Southwark Playhouse has revived an American show, The Last Five Years, whose run was cancelled in March. In advance, I received an email outlining the theatre’s new rules, which appeared to exceed the minimum legal requirements. At the venue, I found that the main entrance had become the exit while the side door had become the main entrance. What for? Perhaps an unsubtle reminder that ‘everything’s changed now, pal, so get used to it’. The queue on the pavement moved at a turtle’s pace because the usher gave each playgoer a homily about the new regime before allowing them to pass through Checkpoint Charlie.
Inside it was like an army hospital. Sentries in the corridors regulated our access to the loos. The auditorium had been denuded of half its chairs, and each seat was now separated from its neighbour by a wobbly sheet of Perspex. The strip joints in Soho used to have similar partitions to give voyeurs privacy during girly shows. I sat in my plastic hutch, wheezing through the same rancid muzzle I’ve been using for months, and I glanced around at the masked spectators on either side of me. We looked like a set of terminal cases in a lung unit.
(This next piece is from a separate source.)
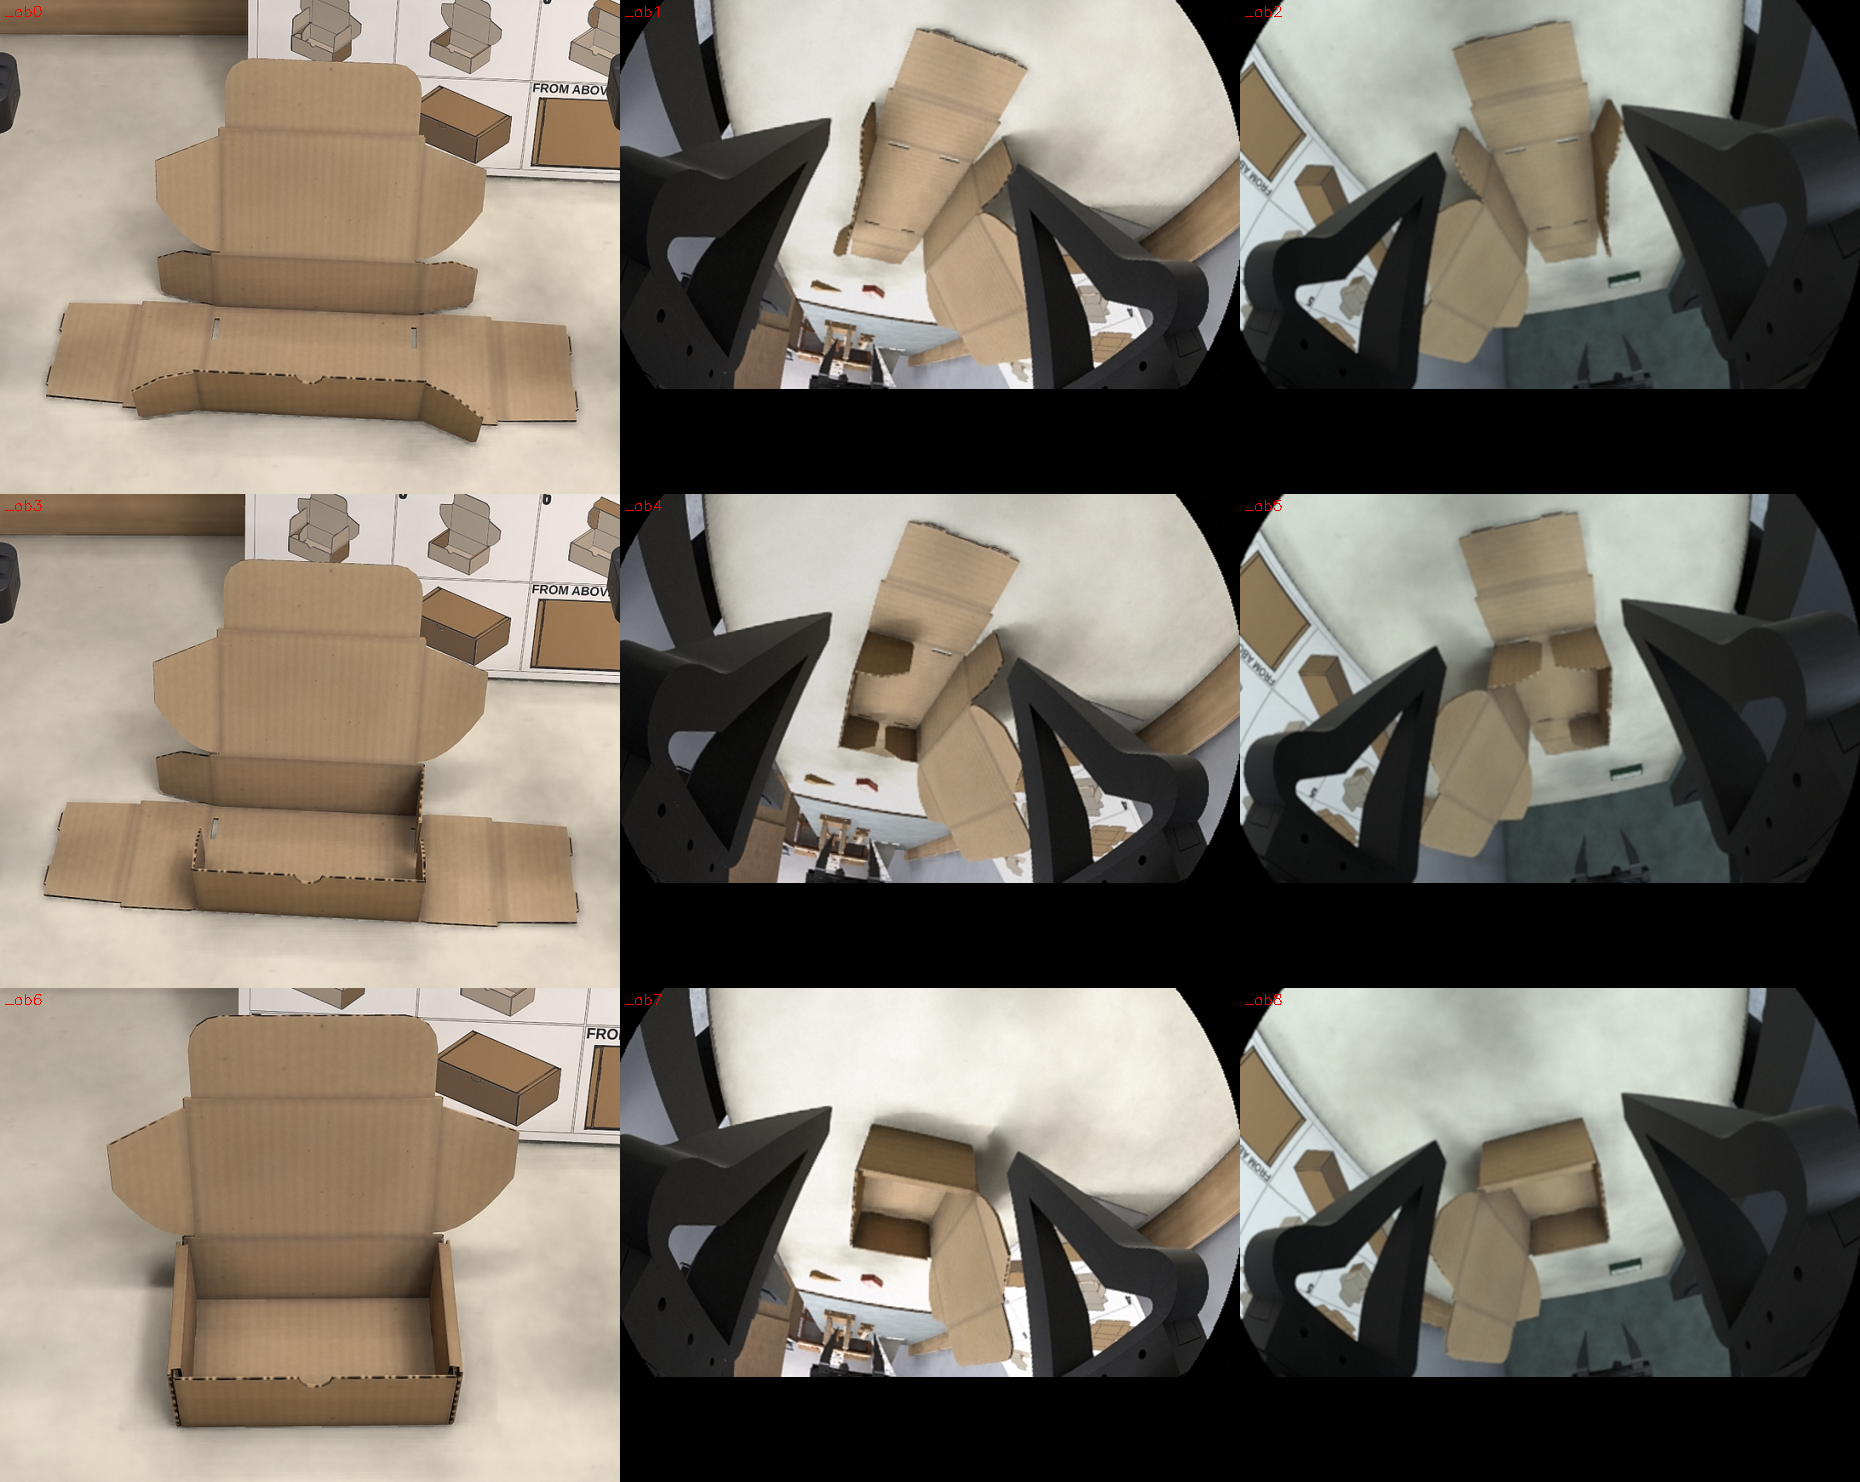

Covid has simply boosted the latent hostility that theatre people have always felt towards their audience
The show began. It’s a sung-through musical about New Yorkers, Jamie and Cathy, who meet and fall in love. She acts. He writes. He succeeds. She doesn’t. They marry. Things go awry when he lands a book deal but she refuses to attend the launch party. The story focuses entirely on the couple, who seem to lack any friends or family and who have no ambitions beyond sustaining their affair and chasing success in their chosen fields. There was no suspense, no jeopardy, no threat to their happiness. Or so I thought. In fact these elements were embedded in the show’s format. Jamie is telling the story from the beginning while Cathy is starting at the end and rewinding. (I didn’t release this at the time and I stumbled on the truth while researching the show online. Perhaps that’s my fault rather than the writer’s.)
Oli Higginson’s Jamie is a blandly handsome hunk who sings decently enough. Molly Lynch, a svelte brunette, plays Cathy with excellent comic touches. She has the better role and makes a lot more of it. But I was incapable of engaging with their story because I couldn’t suppress the awareness that I was crouching in a see-through kiosk, trussed at the mouth. After the curtain call, the staff imposed a further restriction by forcing us to wait while they liberated each row in turn. I ignored this absurdity. An usher who blocks your exit from a theatre commits the crime of false imprisonment. So what’s causing all this jackboot zealotry? The truth is that theatre people have always enjoyed harrying and bullying playgoers a little. They can’t help it. To them, the spectators are an unreliable and unwanted gang of philistines who are likely to impede the company’s ability to express itself. To put it bluntly, they regard the audience as a conspiracy against art. Alas, Covid has boosted this latent hostility. It’s not the playgoers who should be restricted, it’s the presumptuous theatre bosses.
That Was All is a one-woman show told in the second person singular, like Jay McInerney’s 1980s classic, Bright Lights, Big City. The narrator is a female graduate seeking romance and literary success in London. ‘There you are pulling pints at three in the morning even though you’ve got a masters in literature from Goldsmiths.’ The script, by Francis Grin, takes us on a guided tour of London’s pseuds, chancers and weirdos. We meet Paul who lives with 13 flatmates in a warehouse ‘decorated with Winnie the Pooh-themed art’. He wears a Himalayan prayer-bead necklace and calls himself a ‘certified advanced breathing practitioner’. We’re introduced to El Divino, a Mexican prophet, whose banalities are delivered in a sonorous baritone. ‘You do not need anything to live,’ he sings, punching his breastbone. ‘Everything you need is in here.’
The narrator meets handsome Nick who could be boyfriend material. But their first date is ruined by the arrival of the poor girl’s dad. He’s a Cockney geezer with an amateur interest in philosophy who wants to discuss abstractions like the filial bonds that unite families. ‘So fellas,’ he says to his daughter and Nick, ‘how do you define true love? I’m trying to have some real talk here.’
This is a wonderful piece of theatre which documents modern London in a stream of warm, funny, stylish and celebratory vignettes. And there’s a fantastic performance — or set of performances — from Jennie Eggleton who has a seemingly endless gift of mimicry. A lot of theatre now and in the future will be fuelled by anger and a desire for vengeance. What a treat to see art on stage and not accusation.